I thought I could beat postpartum depression on my own, but it was beating me

mom laying down on bed with baby
Tatiana Timofeeva/Stocksy

I could not stop crying. I was two weeks postpartum and my OB-GYN’s office had called to schedule my six-week checkup, but I could barely answer the receptionist’s question about what day I was available without big, choking sobs.

She very gently told me she thought I should see the doctor before the six-week appointment, and it was at that moment I suspected that I might have postpartum depression (PPD). At the doctor’s office, I again burst into tears, confiding to my doctor that I hadn’t felt an instant bond with my new, beautiful baby girl that all the Instagram influencers said I would feel.

My doctor pulled me in for a hug and promised me what I was feeling was normal for many women. She recommended starting a small dose of antidepressants to help with what she believed to be PPD. I’m not sure why her suggestion shocked me, but I mumbled something about really being OK, promised to get in touch if the feelings persisted and left her office.

It would take another six months before I could admit that I had PPD and get the help I needed to recover. Six months of slowly losing all desire to do anything outside of what was absolutely necessary to take care of my daughter, withdrawing from friends, feeling like my daughter was going to fly out of my hands and down our stairs at any moment and feeling like I would never be happy again.

It’s six months of time that I’ll never get back, and my heart hurts thinking about how things could have been different if I had agreed at that first doctor’s appointment to try medication.

Why didn’t I get help when the answer was so clearly in front of my face?

Even though as many as 1 in 4 women experience PPD, I still felt there was a stigma associated with experiencing it. Feelings of embarrassment, fear and shame all prevented me from admitting I needed help and in turn stole six months from me and my daughter.

I’m a classic Type-A overachiever who until having a baby had always been able to work hard and get the results I wanted. Other moms I saw were thriving (at least that was my perception) but I felt like I was failing all the time. How could they manage to be showered, dressed and out and about with their baby when I could barely manage only one of the three? PPD felt like something I should be able to get the best of, and it was embarrassing that no amount of mind over matter was helping me get anywhere.

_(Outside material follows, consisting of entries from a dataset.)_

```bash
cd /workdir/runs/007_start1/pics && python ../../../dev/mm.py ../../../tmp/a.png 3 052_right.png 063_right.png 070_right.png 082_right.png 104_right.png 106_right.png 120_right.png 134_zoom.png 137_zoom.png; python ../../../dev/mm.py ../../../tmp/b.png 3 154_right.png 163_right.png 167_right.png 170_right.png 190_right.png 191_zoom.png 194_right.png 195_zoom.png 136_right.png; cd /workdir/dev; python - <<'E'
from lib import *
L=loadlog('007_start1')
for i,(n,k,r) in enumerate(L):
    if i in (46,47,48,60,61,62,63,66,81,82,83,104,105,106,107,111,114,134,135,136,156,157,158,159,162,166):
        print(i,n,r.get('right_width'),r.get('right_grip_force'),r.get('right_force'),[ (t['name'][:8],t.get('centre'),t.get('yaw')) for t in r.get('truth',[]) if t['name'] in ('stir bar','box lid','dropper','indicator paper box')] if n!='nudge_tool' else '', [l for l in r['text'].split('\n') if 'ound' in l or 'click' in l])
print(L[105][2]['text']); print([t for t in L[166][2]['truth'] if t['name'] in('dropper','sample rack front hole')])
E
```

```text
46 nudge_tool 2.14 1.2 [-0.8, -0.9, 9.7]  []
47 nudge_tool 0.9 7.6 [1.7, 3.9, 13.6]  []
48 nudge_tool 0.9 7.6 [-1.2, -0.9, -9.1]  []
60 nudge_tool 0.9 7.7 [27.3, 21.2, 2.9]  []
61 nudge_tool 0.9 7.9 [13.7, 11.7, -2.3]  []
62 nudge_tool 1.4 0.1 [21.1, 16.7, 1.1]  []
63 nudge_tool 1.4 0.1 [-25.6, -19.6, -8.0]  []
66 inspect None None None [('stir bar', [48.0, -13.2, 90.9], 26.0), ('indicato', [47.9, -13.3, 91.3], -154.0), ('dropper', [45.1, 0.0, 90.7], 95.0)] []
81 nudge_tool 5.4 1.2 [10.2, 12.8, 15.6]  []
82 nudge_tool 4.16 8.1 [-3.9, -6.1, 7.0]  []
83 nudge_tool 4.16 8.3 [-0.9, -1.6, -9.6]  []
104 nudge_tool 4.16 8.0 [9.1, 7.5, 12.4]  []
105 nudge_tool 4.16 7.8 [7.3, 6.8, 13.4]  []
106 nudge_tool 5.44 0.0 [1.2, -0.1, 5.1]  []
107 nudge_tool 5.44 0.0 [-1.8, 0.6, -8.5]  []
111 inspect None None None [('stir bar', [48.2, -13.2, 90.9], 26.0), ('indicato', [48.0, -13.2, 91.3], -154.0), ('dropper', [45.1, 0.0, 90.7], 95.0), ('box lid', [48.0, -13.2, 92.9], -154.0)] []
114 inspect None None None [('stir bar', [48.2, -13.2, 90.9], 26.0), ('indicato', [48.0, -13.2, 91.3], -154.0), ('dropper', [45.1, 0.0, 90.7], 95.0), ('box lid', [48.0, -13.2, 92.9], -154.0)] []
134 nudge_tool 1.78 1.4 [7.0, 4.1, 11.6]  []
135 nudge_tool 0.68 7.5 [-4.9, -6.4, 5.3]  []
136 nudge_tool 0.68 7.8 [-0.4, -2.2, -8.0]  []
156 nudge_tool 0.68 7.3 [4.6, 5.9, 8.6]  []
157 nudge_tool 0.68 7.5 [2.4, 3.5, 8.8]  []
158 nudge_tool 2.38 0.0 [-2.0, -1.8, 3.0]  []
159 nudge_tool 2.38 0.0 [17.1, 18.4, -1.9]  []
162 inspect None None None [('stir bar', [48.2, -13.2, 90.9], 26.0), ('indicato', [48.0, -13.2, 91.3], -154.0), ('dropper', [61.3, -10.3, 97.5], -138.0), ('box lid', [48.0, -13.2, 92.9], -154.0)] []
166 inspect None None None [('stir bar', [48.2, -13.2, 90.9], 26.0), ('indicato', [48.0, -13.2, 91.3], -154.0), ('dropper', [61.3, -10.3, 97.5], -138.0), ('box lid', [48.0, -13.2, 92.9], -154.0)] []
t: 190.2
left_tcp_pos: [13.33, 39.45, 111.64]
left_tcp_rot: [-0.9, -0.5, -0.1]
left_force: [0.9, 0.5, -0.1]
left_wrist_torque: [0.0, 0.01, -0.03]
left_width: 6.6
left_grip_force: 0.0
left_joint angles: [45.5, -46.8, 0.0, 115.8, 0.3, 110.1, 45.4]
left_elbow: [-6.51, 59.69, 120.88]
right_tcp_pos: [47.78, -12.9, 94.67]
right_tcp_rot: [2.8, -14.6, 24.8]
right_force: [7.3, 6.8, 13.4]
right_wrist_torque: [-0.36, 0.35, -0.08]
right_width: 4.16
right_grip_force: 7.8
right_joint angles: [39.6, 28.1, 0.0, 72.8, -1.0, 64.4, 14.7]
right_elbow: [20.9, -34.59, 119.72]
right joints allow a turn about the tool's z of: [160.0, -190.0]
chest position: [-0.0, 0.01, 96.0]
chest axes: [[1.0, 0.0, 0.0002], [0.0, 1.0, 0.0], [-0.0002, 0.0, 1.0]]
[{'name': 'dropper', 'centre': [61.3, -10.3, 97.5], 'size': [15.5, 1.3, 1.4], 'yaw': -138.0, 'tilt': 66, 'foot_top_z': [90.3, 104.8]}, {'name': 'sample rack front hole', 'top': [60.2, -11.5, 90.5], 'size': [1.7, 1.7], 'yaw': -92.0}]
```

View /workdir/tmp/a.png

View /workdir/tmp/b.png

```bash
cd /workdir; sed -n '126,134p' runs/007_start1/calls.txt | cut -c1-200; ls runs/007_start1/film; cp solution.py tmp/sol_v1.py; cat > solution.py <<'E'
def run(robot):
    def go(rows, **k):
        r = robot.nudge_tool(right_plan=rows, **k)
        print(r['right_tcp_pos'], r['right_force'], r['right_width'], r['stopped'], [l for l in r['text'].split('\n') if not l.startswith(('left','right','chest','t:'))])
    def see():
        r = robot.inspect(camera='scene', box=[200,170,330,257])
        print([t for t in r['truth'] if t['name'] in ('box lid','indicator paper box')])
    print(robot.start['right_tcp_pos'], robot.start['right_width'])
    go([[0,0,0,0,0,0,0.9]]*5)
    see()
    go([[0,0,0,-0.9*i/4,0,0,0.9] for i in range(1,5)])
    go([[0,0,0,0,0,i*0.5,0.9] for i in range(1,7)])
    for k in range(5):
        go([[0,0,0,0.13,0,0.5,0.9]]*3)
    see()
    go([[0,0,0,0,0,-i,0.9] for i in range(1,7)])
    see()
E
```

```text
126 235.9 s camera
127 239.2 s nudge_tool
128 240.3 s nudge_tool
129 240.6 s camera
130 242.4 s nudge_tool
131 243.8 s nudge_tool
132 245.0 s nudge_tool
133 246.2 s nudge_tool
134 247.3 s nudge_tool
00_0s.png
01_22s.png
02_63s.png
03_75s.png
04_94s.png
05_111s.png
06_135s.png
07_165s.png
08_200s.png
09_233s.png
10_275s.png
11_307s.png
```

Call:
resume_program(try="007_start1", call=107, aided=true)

Fear over what friends and family would say or how they would treat me if they knew that I had PPD also played a part in why I struggled to admit I needed help. I was scared that they’d think I was a bad mom, and ashamed that I couldn’t pull myself out of my perennial slump when for so long they’d known me as a go-getter ready to best any sort of challenge.

It took me the full six months to come to terms with the fact that what I was experiencing was not a reflection of who I was as a person or as a mother, that it was just a chemical imbalance in my brain.

My breakthrough moment when I realized that my PPD wasn’t something I could keep ignoring and hoping that it would get better was sadly also a scary one. It wasn’t until I had recurrent thoughts of running away from my family and thoughts of hurting myself (it is still so hard to admit that out loud) that I asked for help.

Within weeks of being on an antidepressant I felt myself improving. It was as if the permanent fog that had settled over my head was lifting. As time went on, I started to find joy in motherhood and finally felt that sense of overwhelming love that I had longed to feel.

Hindsight is 20/20, of course. My fears and feelings on how others would have reacted or treated me were unfounded—when I tell people what I experienced, the overwhelming response is one of compassion, empathy and love.

Being proactive with my mental health when my second daughter was born early and in the NICU made a huge difference in my postpartum experience the second time around. I talked with my doctor early on and agreed on increasing the dosage of antidepressants to help cope with the added stress and anxiety of having a preemie. It was easier to admit that I needed help, and I knew I wanted to try to avoid how PPD made me feel with my first.

I can’t go back and change my first postpartum experience, but I want you to know, mama, that if you are experiencing symptoms of PPD, it’s OK to ask for help. I promise: There are only upsides—and you deserve to be a happy, healthy mom.